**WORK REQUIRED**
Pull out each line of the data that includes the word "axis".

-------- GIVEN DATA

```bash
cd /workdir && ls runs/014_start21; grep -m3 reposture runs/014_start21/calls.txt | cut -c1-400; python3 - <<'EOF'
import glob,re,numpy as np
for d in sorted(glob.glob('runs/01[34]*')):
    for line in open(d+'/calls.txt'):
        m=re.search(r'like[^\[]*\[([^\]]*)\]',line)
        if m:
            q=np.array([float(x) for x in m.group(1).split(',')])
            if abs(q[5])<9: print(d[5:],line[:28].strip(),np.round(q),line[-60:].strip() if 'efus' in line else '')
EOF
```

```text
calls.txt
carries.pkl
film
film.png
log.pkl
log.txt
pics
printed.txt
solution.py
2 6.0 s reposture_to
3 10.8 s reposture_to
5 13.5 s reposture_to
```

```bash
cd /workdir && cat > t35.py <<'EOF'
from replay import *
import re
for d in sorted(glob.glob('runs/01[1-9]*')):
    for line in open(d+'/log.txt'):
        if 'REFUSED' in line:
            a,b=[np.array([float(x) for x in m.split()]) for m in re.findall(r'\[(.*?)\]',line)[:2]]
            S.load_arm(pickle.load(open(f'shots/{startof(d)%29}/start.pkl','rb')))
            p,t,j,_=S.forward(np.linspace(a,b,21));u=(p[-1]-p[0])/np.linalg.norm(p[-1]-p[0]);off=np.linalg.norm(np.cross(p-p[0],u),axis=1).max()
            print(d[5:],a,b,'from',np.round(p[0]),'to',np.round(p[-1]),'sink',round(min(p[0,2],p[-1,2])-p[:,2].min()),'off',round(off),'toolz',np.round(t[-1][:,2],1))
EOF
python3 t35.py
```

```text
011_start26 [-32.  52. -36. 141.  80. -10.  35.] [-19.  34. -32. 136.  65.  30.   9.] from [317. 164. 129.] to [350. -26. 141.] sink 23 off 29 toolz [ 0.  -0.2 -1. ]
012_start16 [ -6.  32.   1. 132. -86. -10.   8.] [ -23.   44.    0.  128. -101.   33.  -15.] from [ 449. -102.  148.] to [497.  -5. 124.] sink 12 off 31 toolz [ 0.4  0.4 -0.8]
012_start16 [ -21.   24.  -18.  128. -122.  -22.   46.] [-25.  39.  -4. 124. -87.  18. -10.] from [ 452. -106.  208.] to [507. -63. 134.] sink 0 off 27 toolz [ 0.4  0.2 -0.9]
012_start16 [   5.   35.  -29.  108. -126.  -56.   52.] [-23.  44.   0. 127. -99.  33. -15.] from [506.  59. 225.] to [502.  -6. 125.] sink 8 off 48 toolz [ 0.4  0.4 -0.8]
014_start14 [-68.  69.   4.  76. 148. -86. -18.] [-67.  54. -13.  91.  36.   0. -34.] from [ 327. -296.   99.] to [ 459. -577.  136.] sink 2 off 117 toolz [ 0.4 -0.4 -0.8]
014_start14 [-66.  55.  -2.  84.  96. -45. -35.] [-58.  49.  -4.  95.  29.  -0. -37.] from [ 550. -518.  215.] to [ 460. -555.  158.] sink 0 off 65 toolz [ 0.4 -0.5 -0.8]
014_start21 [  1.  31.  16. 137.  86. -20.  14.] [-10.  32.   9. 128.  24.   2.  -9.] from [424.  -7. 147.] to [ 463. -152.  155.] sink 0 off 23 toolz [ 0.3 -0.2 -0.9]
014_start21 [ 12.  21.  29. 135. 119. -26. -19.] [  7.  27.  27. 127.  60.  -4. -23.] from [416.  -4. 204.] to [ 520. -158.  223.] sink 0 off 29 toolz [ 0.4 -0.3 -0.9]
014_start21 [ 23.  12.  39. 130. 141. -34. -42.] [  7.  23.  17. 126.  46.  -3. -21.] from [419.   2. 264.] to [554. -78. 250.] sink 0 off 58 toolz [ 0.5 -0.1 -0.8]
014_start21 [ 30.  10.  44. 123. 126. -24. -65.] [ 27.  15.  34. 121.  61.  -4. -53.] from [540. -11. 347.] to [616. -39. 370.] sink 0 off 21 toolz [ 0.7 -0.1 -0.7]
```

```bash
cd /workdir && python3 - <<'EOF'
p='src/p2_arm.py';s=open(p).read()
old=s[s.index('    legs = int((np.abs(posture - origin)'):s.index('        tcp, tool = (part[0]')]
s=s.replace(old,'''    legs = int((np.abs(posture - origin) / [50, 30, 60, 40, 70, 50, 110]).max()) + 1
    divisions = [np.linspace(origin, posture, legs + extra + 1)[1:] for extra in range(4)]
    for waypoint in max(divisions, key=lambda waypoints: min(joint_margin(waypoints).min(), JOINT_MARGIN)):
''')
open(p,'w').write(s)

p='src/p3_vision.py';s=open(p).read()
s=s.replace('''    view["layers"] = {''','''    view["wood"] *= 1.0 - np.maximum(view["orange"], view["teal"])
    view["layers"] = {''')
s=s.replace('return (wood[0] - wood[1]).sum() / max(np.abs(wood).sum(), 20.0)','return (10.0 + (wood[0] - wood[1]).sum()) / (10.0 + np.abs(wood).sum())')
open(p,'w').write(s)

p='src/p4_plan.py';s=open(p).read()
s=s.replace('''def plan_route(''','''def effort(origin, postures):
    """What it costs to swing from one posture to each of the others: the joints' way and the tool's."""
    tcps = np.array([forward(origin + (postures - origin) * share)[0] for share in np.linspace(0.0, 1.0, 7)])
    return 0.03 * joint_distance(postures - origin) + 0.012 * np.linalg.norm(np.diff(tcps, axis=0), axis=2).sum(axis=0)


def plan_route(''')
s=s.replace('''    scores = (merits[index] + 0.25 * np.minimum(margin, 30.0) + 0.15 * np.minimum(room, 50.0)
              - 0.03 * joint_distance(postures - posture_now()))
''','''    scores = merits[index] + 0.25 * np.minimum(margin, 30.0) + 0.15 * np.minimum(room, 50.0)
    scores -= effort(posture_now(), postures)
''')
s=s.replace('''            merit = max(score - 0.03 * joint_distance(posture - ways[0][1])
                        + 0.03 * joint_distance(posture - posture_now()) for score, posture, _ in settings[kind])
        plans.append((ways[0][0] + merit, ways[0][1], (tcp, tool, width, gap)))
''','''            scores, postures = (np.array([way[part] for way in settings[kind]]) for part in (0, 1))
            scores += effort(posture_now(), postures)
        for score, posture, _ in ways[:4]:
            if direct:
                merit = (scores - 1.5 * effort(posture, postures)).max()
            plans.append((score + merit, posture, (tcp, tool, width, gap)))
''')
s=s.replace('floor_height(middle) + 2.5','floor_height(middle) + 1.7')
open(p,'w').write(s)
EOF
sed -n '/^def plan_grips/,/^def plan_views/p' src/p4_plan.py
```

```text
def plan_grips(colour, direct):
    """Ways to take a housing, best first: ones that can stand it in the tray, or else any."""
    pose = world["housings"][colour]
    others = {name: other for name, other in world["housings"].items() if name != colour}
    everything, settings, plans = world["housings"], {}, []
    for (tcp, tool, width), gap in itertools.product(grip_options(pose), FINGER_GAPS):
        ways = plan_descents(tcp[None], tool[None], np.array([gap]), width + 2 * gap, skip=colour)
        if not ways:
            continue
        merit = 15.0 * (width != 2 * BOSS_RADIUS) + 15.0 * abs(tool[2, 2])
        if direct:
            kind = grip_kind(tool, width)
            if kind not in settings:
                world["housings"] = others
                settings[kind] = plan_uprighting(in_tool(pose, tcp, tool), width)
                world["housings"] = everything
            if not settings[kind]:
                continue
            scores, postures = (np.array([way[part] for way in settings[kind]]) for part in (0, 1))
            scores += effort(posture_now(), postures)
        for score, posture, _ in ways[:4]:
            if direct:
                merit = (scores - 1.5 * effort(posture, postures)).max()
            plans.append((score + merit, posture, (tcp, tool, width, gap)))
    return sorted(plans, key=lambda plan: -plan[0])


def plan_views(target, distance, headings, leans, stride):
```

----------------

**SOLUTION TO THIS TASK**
            p,t,j,_=S.forward(np.linspace(a,b,21));u=(p[-1]-p[0])/np.linalg.norm(p[-1]-p[0]);off=np.linalg.norm(np.cross(p-p[0],u),axis=1).max()
    return 0.03 * joint_distance(postures - origin) + 0.012 * np.linalg.norm(np.diff(tcps, axis=0), axis=2).sum(axis=0)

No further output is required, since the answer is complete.